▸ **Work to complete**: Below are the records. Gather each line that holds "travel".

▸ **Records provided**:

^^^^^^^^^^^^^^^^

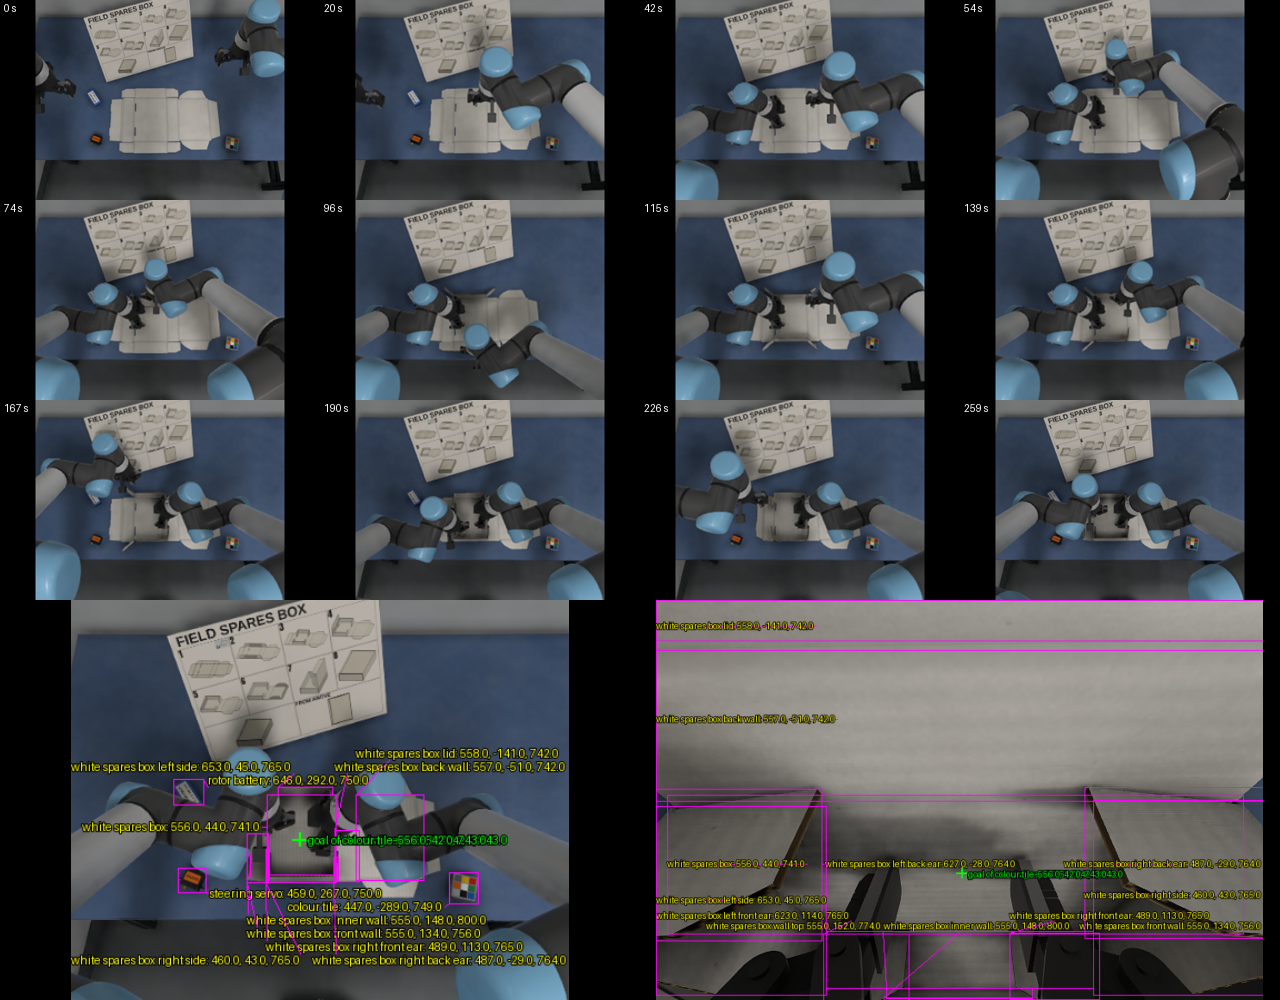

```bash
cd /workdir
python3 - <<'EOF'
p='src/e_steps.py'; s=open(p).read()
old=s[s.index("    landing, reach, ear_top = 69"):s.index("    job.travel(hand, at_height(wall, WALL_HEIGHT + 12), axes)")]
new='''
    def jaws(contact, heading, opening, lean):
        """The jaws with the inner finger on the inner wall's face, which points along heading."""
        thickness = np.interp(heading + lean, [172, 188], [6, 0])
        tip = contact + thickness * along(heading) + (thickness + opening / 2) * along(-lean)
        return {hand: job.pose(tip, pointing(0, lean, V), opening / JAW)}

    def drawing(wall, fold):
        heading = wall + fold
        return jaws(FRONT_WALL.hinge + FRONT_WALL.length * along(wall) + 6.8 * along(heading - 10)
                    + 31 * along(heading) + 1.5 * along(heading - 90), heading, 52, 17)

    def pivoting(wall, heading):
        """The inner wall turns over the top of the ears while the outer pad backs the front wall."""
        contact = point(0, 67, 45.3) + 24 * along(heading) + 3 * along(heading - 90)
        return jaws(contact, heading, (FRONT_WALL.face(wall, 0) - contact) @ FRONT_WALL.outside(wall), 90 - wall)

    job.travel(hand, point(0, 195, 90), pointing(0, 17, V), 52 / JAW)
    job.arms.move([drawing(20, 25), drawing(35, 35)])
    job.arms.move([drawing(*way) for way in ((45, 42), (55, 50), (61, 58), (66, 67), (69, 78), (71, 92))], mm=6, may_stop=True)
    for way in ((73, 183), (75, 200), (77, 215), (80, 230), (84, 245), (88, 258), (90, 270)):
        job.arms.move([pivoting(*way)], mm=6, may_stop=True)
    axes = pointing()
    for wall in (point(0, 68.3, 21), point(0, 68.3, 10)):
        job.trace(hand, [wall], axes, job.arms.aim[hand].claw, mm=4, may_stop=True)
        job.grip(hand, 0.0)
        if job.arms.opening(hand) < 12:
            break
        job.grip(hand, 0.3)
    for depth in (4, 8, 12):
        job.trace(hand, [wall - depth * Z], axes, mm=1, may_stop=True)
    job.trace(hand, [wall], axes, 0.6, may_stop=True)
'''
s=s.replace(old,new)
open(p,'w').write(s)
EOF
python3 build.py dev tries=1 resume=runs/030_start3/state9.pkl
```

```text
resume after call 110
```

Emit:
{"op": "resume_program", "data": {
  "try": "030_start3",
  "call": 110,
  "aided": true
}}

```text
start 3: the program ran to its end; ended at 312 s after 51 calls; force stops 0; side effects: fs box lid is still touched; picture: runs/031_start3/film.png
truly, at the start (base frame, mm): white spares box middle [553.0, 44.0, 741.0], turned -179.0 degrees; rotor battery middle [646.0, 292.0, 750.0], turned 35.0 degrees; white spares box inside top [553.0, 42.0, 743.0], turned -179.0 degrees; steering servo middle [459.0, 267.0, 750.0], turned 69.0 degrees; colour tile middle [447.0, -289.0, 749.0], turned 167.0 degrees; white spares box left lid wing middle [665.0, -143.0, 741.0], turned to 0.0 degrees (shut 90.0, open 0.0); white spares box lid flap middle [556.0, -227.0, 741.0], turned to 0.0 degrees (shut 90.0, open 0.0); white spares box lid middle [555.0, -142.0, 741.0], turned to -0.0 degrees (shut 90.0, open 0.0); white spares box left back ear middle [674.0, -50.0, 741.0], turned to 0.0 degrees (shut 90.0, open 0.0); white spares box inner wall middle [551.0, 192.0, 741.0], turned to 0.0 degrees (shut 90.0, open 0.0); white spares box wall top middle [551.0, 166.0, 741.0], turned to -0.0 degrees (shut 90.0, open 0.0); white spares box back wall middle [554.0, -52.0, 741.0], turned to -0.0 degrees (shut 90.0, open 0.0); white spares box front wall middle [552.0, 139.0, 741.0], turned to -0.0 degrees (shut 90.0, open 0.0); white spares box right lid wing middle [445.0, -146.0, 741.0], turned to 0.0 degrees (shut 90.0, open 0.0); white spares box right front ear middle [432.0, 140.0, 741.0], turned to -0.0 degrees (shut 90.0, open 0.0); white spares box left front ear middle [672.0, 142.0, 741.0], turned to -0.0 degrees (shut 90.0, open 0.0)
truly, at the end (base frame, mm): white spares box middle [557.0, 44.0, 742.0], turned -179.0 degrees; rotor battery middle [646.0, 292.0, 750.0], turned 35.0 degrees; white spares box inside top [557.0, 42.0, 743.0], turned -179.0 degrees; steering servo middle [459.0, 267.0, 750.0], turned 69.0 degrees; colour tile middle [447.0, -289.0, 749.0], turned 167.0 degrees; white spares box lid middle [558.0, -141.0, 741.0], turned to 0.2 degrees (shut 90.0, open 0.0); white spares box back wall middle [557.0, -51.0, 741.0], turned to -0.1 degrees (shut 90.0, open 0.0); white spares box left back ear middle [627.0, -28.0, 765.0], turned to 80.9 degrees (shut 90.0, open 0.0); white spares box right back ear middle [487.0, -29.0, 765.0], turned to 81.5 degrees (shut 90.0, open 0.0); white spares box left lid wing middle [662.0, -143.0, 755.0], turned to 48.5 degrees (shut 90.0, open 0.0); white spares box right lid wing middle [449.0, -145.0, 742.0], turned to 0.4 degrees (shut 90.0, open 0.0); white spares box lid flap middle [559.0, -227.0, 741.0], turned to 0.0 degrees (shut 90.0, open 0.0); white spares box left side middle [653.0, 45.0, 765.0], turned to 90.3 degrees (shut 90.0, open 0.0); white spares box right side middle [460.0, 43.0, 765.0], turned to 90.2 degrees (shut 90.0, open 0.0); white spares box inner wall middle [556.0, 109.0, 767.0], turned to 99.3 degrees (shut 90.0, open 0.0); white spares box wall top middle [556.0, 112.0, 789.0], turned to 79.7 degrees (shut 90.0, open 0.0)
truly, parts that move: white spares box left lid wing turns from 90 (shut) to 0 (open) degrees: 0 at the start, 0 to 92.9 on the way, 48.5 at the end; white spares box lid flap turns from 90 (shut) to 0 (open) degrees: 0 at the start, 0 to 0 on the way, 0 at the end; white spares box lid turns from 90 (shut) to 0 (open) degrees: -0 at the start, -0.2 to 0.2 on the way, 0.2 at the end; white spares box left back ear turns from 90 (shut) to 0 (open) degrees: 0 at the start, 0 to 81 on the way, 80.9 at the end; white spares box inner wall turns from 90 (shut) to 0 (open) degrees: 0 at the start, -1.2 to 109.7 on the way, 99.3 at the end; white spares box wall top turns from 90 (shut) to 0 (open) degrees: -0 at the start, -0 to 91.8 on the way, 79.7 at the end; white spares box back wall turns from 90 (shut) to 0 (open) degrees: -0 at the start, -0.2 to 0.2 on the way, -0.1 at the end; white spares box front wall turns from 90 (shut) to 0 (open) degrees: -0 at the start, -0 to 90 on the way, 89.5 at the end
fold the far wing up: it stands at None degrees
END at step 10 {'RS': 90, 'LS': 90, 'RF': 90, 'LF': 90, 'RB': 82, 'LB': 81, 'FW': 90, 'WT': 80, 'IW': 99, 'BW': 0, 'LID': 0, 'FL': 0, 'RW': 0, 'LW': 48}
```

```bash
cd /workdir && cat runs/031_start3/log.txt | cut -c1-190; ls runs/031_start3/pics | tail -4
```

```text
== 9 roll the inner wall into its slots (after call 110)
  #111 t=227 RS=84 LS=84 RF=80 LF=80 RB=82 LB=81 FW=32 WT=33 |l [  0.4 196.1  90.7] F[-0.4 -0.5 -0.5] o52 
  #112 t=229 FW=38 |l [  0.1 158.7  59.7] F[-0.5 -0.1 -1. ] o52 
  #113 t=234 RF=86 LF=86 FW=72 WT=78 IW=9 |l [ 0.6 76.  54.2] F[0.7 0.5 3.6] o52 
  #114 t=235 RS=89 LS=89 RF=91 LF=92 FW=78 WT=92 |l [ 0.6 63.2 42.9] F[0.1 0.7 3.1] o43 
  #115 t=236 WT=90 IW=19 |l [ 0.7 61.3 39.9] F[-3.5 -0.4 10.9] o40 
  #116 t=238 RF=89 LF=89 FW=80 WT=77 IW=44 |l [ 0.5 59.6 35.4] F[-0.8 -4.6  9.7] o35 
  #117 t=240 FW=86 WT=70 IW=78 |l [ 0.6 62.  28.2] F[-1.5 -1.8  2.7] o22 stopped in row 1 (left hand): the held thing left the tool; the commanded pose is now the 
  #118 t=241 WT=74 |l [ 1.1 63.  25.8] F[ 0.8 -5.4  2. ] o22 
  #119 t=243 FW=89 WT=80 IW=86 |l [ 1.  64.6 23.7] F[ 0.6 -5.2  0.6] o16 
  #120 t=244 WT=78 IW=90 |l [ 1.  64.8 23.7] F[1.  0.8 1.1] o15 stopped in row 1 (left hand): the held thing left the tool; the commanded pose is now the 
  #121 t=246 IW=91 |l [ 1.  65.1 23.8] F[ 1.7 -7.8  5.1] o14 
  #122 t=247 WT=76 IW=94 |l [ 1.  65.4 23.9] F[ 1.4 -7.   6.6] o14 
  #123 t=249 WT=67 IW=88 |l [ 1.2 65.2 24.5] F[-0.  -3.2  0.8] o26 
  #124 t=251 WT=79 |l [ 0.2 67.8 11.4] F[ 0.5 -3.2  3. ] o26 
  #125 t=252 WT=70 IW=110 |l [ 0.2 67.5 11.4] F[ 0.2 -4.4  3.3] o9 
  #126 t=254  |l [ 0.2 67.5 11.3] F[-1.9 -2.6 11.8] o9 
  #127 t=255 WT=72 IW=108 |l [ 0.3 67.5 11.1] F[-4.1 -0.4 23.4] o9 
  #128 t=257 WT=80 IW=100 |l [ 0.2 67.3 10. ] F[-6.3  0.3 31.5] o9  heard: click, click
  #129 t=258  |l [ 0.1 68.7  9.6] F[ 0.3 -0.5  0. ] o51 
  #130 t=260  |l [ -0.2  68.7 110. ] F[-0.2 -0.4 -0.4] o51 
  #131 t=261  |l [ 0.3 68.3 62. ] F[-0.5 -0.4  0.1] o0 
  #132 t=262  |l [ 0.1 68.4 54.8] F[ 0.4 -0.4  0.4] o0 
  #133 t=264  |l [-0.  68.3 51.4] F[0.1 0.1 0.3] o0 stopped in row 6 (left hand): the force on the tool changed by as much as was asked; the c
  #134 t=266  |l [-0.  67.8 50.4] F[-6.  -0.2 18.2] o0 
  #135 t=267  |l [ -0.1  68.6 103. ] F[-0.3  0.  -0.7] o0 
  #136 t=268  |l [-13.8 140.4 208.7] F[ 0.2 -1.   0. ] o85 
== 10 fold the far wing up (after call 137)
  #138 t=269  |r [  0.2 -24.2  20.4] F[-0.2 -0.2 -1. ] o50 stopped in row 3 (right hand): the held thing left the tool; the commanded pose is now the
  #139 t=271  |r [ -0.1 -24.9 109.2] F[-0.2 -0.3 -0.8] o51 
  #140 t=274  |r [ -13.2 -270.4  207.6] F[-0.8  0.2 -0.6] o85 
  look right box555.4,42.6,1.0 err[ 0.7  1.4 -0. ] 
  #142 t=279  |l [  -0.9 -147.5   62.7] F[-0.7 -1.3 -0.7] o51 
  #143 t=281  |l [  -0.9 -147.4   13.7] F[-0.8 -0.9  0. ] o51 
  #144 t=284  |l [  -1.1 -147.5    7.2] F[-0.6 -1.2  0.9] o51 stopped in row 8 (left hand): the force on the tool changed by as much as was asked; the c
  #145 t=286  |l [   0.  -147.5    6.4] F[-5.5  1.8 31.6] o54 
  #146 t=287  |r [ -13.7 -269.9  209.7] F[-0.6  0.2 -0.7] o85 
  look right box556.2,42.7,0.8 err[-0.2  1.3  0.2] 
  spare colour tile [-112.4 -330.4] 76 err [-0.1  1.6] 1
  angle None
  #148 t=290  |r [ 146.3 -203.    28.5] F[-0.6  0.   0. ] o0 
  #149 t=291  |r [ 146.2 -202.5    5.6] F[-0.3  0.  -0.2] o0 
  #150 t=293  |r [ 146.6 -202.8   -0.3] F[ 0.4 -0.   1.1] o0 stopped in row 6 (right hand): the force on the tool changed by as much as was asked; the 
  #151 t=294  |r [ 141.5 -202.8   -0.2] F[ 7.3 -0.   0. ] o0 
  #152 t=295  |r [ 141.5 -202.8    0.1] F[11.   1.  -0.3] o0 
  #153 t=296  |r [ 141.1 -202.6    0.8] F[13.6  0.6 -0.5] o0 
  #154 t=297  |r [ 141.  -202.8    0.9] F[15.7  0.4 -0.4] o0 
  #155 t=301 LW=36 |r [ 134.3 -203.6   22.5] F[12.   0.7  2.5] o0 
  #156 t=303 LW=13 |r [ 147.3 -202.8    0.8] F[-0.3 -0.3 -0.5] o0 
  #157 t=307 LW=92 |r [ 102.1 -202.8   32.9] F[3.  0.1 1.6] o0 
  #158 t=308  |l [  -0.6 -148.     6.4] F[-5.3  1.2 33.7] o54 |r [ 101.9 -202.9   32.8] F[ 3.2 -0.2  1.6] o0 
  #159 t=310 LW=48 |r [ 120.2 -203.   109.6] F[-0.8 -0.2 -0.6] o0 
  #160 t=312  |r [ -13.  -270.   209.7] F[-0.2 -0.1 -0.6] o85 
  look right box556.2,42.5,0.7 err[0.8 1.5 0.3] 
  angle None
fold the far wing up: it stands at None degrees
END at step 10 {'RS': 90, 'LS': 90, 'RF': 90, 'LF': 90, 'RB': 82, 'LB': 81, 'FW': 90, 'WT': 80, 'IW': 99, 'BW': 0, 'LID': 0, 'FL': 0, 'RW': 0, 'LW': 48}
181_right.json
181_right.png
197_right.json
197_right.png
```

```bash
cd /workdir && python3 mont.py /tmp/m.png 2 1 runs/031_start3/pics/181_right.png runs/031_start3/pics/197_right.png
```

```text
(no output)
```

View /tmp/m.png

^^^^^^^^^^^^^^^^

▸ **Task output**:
old=s[s.index("    landing, reach, ear_top = 69"):s.index("    job.travel(hand, at_height(wall, WALL_HEIGHT + 12), axes)")]
    job.travel(hand, point(0, 195, 90), pointing(0, 17, V), 52 / JAW)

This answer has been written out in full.